“艦娘”ともっと戦いたい「艦これ」提督のための「日本海軍ウォーゲームガイド」:矢尽き刀折れるまで一緒に奮戦しよー!(1/4 ページ)
提督諸君、敬礼! 艦娘たちは元気かな。 諸君は彼女たちの「本当の姿」を知りたくないか? なに! 知りたいか! ならば“こっちの世界”にいらっしゃい。さあさあさあさあ!
諸君! これは本格的な艦隊編成ウォーゲームなのだ
いやー、おじさんは非常にうれしい! 「艦隊これくしょん」のおかげで、日本海軍とその艨艟(もうどう)に興味をもってくれた提督が、いまや、30万人……、え、なに、もう、40万人、だっ、て……、とにかく、凄まじい勢いで増え続けているという。
これまで誰も興味を示さなかった「軍艦うんちく」も、「同じ高雄級なのに、高雄と愛宕、摩耶と鳥海で衣装が異なるのは、高雄と愛宕が大改装を受けて艦容と兵装を新造時から大きく変えたのに、摩耶と鳥海は改装を受けないまま最後まで新造時のままだったんだからだぜー」とか「さらに、高雄と摩耶がショートカットヘアで愛宕と鳥海がロングヘアなのは、愛宕と鳥海に艦隊司令部関連施設を用意しているからなんだね、きっと」とか、社内で口にしても「ほうほう、それでそれで」とついてきてくれる世の中になった。う、う、う、うれしいよおぉぉぉぉおおう!
そんなこんなで、戦車や航空機、果ては、ガンダムというミリタリーのメジャージャンルと比べて、いまひとつ相手にされていなかった軍艦好きのおじさんも救済してくれた艦隊これくしょんは、娘育成ゲームとしてのインパクトが強烈で、敵軍の設定がファンタジーであったり時間と距離の設定がアブストラクトであったりするが、意外と(というと失礼かもしれないが)、ウォーゲームとしての設定も史実に近くなるようにデザインしていたりする。
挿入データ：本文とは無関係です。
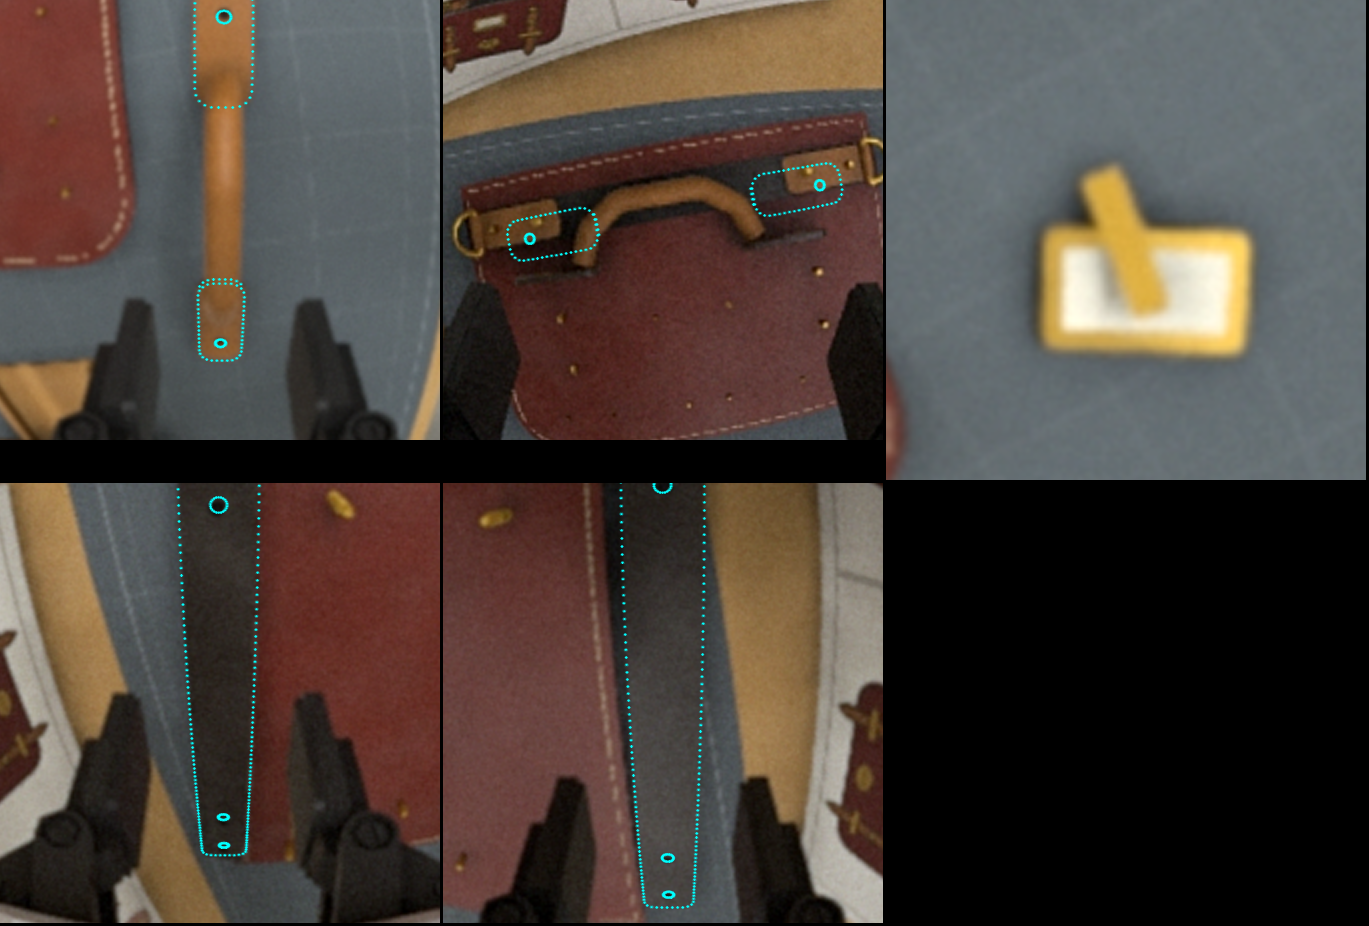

艦娘のスペックでは、火力、装甲、速力、そして、回避などなど、ウォーゲームとしては一通りの項目をそろえている。戦闘解決では、航空戦が攻撃隊の制空隊と上空直衛機の戦闘から始まり、艦艇側の対空射撃を生きのびて急降下爆撃や雷撃を行う。水上戦闘では射程の長い艦から先制の砲撃が行う一方で、夜戦になると射程に関係なく駆逐艦でも必殺の雷撃で先制できる。これは、空母戦や水上戦を再現する本格的なボードウォーゲームと共通するフローだ。さらに、“艦これ”提督たちの分析によると、陣形や(ランダムに決定するらしいが)彼我の会敵位置関係が戦闘結果に影響するという。
艦隊の編成では、出撃する艦を動かすだけの燃料と資材を用意しなければならず、残っている燃料と資材によってはベストメンバーで艦隊を構成できないジレンマに陥ることになる。損傷した艦の修理も資材がないとままならない。これは太平洋戦争を扱うウォーゲームでは必須の「燃料と物資の不足で思うように動けない連合艦隊の苦しみ」を再現している。
かように、多くの提督たちが娘たちの育成に夢中になりながらも、知らず知らずのうちに海軍作戦の仕組みと日本海軍と同じ苦しみを体験し、日本にかつて存在した多くの艨艟にまつわる逸話を知ることになった。「ああ、あのとき、サマール沖で栗田艦隊の生き残りとハルゼーが派遣したリーのTF.34が会敵していたら、大和も思い残すことはなかったろうに」と思う提督もいるかもしれない。
さらに、自動で処理が進む空母戦や水上戦、そして、夜戦で、自分で艦娘……、いや、軍艦を指揮して、単縦陣や輪型陣の効果や同航戦と反航戦の違い、丁字を喰らったときにどれだけ不利なのかを具体的に知りたくなるはずだ。そして、何より、自分が愛する艦娘たちが、実際はどれだけの実力を持つのかも気になるだろう。